肖玉猛得從椅子上站起來,轉身便朝祠堂那兒走去,他預感到有什麼事情發生了,可剛走到外麵影屏處時,正好與跑進來的小合桃撞了個滿懷:“小合桃,這是怎麼了?”他一把將其抱住,見他的臉色大變,嘴唇還在哆嗦。
“發生什麼事了?”這時,眾人也都擁了出來,圍上來問。
“不,不好啦,城,城口殺、殺人了..”小合桃雖然年輕小,但他一直跟在肖玉的身邊,受到他的熏染,膽子可不小,現在卻被嚇成這樣,可見發生了極其嚴重的事故。
“小合桃,你別急,慢慢說啊。”子瀅走上前,溫柔地把他摟到懷裏,用柔軟的手撫摸著他的頭,安慰著他。
在看,小合桃的眼淚嘩得就下來了,再也控製不住自己的情緒,嗚咽著哭得不行,讓眾人見了更是丈二和尚摸不著頭腦,還是肖氏有辦法,走上去,牽住小家夥的手:“來,阿娘給你盛碗湯圓,吃了先暖和下身體,瞧這小手冰涼涼的。”說著,把他帶進屋裏坐下,子瀅也趕緊地將一碗暖暖甜甜的湯圓送到他的麵前,溫和地對他說:“快吃吧,吃了再慢慢講給我們聽好嗎?”

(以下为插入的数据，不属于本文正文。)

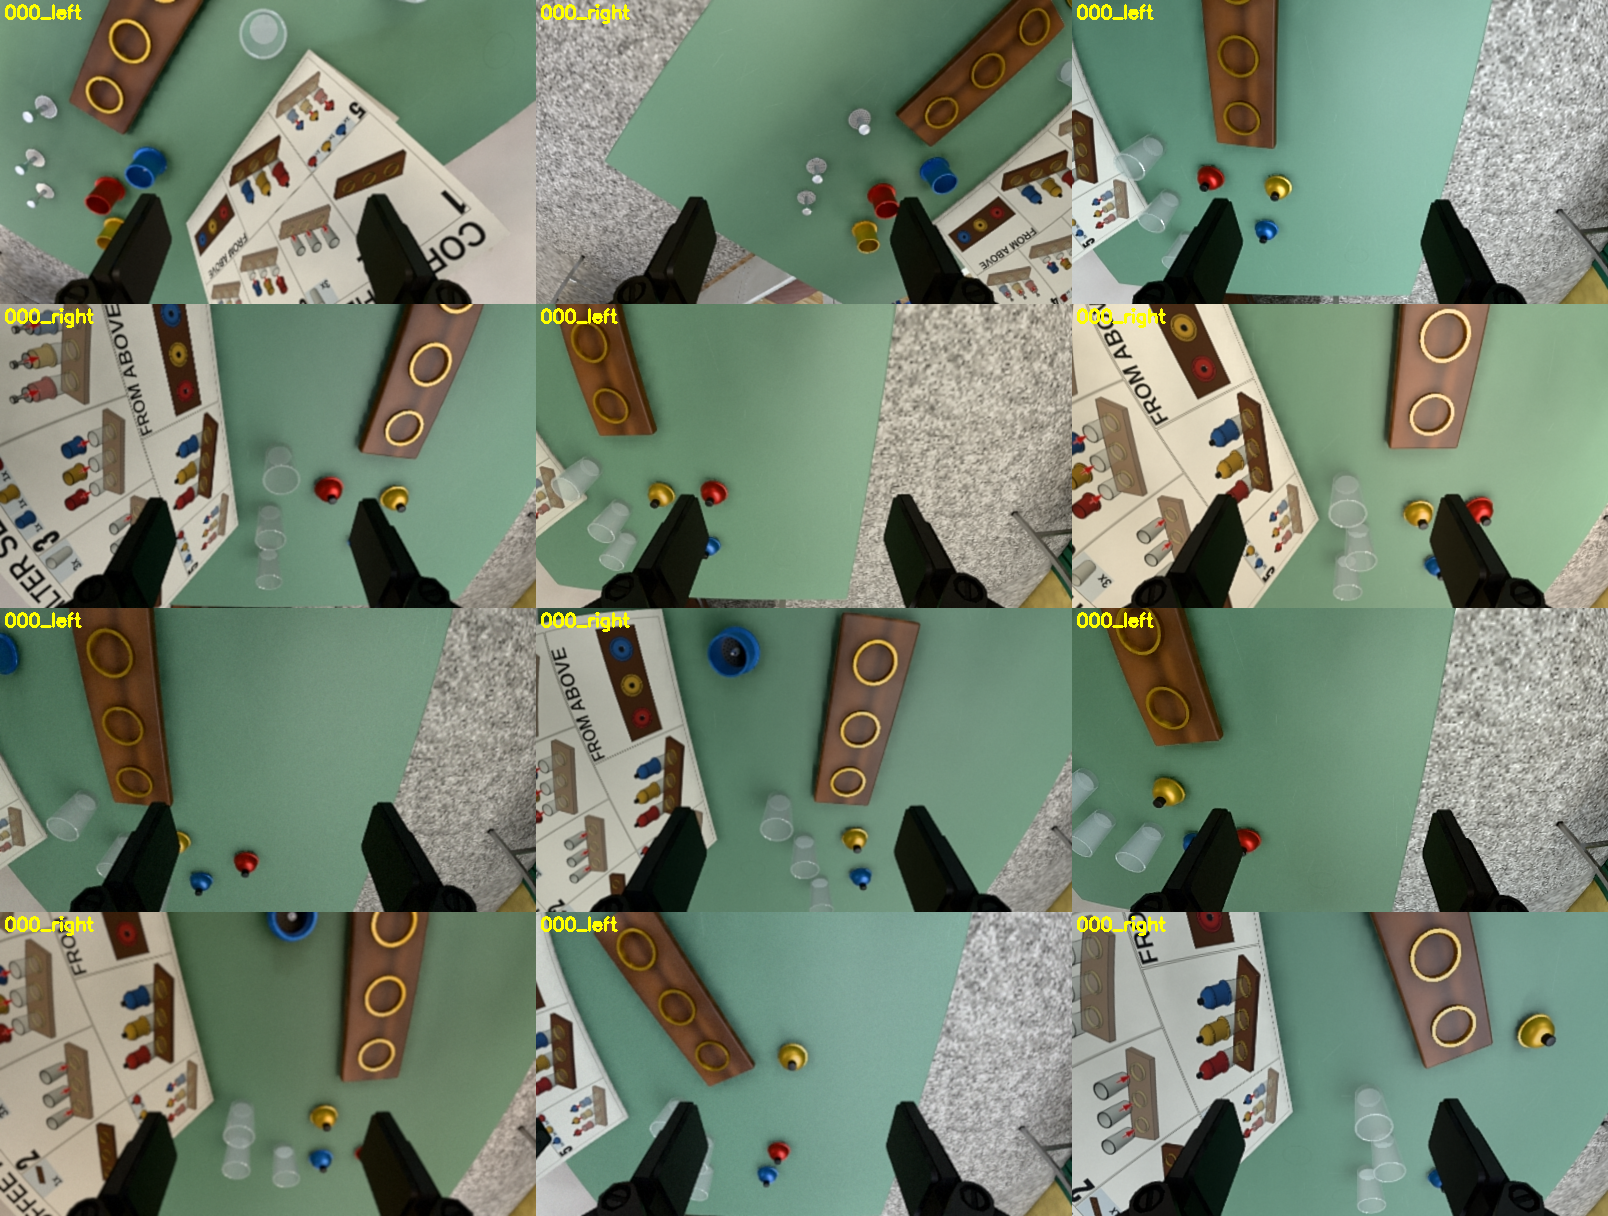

屋裏,元宵的甜香,終於讓小家夥漸漸平靜下來,他聽好得喝了一口元宵湯,然後才道:“我剛才和幾個伴去城門口玩來著,看見那兒圍了許多人,我們幾個好奇也跑過去看。”說到這,他忽然又把嘴巴閉住了,看那樣子,又要哭,卻是在竭力地忍著。
韓誌彪最是急性子,他剛要開口問看到了什麼,卻被站在身邊的南宮春悄悄地碰了一下,那意思,別急,等他自己緩過來,於是,便把到嘴邊的話硬咽了回去。
稍過了一會兒,又聽小合桃道:“我看見城門口上,掛著好些的人頭,血淋淋的還滴著呢,其中好象還有、還有..”他張著嘴,又說不下去了。
“還有誰,孩子,你看到還有誰的人頭。”韓誌彪終於忍不住了,他擔心的事終於發生了。
“還有雪山大哥的人頭。”一句話,象枚重型炸彈,立刻在屋子裏爆響:“我看見他的人頭掛在城門上。”哇的一聲,小合桃又山洪爆發似的哭開了,抱著子瀅的胳膊,不停的發抖,震顫,幾名隊員中,他跟倪雪山最親,最熟,倪雪山每回來醫院,都不忘帶點小零食哄他開心,對他如同親弟弟一樣親熱。
除了這撕心裂肺般的號哭外,屋裏沒有任何聲音,就連桌上的元宵似乎也一下失去了熱氣,一碗一碗,冷冰冰地擺放在那裏,沒有誰再去碰它。
也不知過了多久,小合桃停止了哭泣聲,還是肖氏先打破了屋裏重沉的氣氛:“好孩子,你去吧,把院門關好,別放狗進來。”她的聲音裏,充滿的哀怒。
“阿媽,我們也走吧,去祠堂裏給倪大哥他們燒香、祭拜。”子瀅一臉的悲傷,攙著她母親,隨小合桃走出佛堂。
又是一陣的沉默。嘭!韓誌彪忽然一拳砸在了桌上,震得桌上的圓宵湯潑濺了出來:“狗日的原田騰野,絕輕饒不了他。”激憤地表情恨不能現在就衝去把他給滅嘍。